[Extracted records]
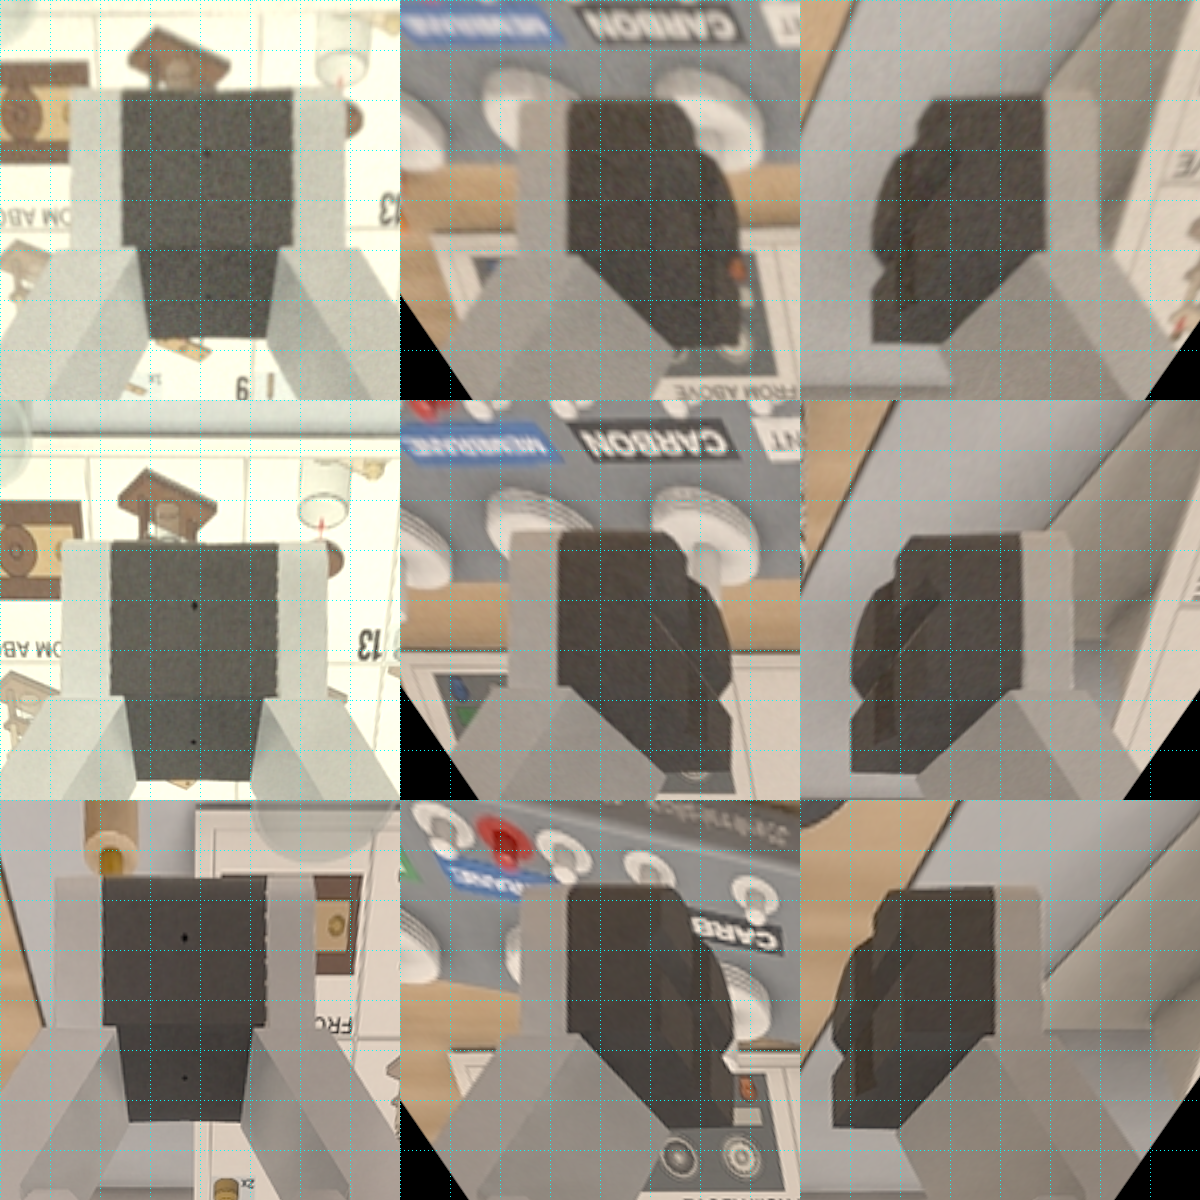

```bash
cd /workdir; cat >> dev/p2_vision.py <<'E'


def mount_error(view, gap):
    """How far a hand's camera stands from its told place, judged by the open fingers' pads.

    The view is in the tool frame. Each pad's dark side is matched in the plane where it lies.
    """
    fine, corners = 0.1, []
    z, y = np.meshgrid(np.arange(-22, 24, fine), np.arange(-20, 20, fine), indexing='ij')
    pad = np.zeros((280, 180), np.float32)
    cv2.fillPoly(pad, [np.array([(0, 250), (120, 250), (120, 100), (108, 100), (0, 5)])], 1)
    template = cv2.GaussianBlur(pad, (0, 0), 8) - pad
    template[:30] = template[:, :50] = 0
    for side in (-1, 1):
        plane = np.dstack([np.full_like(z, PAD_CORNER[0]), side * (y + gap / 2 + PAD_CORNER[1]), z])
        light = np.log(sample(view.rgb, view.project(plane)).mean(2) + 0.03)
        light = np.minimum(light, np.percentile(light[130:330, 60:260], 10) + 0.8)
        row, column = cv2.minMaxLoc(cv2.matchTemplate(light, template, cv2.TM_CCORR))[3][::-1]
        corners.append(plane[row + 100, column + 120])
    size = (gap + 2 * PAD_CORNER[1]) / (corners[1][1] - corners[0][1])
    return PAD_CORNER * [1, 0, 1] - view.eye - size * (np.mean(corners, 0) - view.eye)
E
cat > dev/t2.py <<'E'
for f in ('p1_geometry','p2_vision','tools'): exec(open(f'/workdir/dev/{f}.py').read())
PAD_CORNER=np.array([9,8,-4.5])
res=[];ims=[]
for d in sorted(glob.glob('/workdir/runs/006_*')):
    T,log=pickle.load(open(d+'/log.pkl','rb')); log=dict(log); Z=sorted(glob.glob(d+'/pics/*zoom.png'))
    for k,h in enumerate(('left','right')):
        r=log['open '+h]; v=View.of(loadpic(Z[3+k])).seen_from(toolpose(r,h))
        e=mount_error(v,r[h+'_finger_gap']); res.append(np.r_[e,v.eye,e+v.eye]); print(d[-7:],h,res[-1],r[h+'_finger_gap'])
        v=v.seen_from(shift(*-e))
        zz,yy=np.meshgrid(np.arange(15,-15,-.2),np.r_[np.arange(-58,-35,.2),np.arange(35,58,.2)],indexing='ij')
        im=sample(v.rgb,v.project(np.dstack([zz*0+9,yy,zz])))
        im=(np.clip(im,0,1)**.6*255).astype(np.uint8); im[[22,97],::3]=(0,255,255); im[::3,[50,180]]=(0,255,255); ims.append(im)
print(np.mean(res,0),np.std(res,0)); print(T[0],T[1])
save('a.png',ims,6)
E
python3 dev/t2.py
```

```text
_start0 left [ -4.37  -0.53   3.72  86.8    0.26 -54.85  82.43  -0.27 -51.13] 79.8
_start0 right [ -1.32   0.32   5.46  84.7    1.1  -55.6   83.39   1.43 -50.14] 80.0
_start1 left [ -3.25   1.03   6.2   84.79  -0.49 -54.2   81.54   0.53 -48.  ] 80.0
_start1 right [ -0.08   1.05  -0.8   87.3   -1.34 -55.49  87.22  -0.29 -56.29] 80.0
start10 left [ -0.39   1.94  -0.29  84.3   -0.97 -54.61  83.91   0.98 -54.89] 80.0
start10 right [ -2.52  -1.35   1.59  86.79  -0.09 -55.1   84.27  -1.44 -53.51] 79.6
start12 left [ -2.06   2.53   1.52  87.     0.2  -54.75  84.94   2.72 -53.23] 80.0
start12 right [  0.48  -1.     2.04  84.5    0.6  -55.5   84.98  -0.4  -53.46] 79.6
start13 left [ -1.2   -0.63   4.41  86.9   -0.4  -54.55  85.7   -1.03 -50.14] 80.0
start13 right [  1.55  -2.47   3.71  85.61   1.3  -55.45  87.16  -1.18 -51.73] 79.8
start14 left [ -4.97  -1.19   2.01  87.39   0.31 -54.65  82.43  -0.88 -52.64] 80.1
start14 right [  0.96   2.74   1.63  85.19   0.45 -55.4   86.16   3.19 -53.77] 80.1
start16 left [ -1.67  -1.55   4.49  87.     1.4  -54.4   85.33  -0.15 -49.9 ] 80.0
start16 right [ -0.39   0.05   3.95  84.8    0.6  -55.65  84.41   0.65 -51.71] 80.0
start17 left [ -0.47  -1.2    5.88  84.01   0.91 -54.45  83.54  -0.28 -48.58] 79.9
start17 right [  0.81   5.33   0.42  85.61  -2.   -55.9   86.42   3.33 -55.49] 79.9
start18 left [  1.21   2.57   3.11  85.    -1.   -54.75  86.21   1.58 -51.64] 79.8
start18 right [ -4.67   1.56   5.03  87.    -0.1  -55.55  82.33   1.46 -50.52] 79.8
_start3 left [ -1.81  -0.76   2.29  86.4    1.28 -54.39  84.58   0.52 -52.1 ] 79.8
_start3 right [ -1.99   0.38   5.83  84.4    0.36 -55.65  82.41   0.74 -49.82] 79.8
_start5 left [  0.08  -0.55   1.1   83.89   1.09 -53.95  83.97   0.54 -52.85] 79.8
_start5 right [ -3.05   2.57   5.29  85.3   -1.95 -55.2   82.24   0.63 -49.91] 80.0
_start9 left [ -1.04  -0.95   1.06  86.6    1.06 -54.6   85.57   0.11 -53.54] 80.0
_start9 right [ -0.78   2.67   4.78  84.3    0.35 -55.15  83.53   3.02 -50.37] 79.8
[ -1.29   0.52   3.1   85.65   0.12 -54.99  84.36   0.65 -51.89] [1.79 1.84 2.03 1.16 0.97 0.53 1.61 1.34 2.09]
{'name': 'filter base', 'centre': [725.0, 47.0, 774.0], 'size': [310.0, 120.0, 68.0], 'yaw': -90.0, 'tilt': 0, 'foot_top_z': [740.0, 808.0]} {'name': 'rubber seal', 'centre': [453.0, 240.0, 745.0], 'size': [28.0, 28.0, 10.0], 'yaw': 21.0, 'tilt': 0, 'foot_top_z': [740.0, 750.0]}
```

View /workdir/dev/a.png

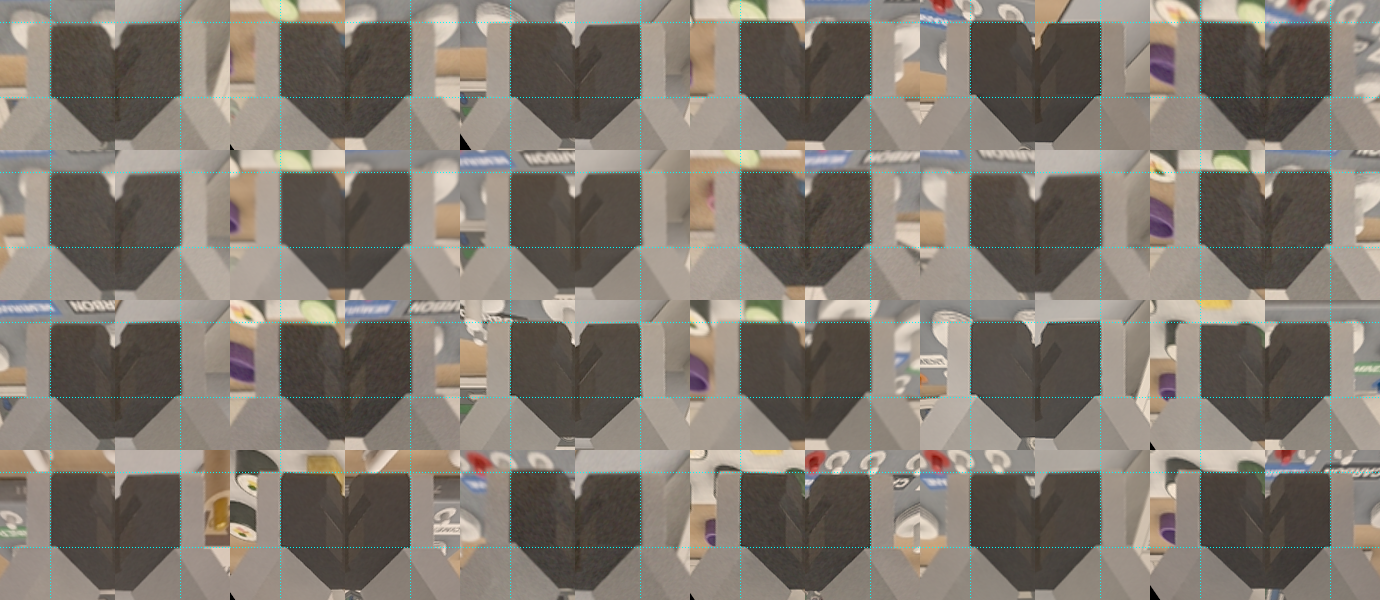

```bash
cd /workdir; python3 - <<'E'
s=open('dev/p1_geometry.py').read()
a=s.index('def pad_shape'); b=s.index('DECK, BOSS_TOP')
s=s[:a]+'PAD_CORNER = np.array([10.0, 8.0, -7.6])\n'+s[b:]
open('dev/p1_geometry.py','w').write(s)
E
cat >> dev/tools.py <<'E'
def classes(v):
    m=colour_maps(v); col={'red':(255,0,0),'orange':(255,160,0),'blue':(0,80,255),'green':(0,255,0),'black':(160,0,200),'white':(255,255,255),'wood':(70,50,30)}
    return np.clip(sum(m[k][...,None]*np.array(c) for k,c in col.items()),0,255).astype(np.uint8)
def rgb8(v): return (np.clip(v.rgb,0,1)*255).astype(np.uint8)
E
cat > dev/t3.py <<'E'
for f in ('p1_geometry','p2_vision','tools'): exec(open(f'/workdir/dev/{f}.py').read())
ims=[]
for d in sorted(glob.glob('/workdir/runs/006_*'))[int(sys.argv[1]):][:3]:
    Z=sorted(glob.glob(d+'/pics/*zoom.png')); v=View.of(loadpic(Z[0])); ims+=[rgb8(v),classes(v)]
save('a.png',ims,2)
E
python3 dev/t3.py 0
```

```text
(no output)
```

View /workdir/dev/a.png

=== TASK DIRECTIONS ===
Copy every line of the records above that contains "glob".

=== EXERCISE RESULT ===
for d in sorted(glob.glob('/workdir/runs/006_*')):
    T,log=pickle.load(open(d+'/log.pkl','rb')); log=dict(log); Z=sorted(glob.glob(d+'/pics/*zoom.png'))
for d in sorted(glob.glob('/workdir/runs/006_*'))[int(sys.argv[1]):][:3]:
    Z=sorted(glob.glob(d+'/pics/*zoom.png')); v=View.of(loadpic(Z[0])); ims+=[rgb8(v),classes(v)]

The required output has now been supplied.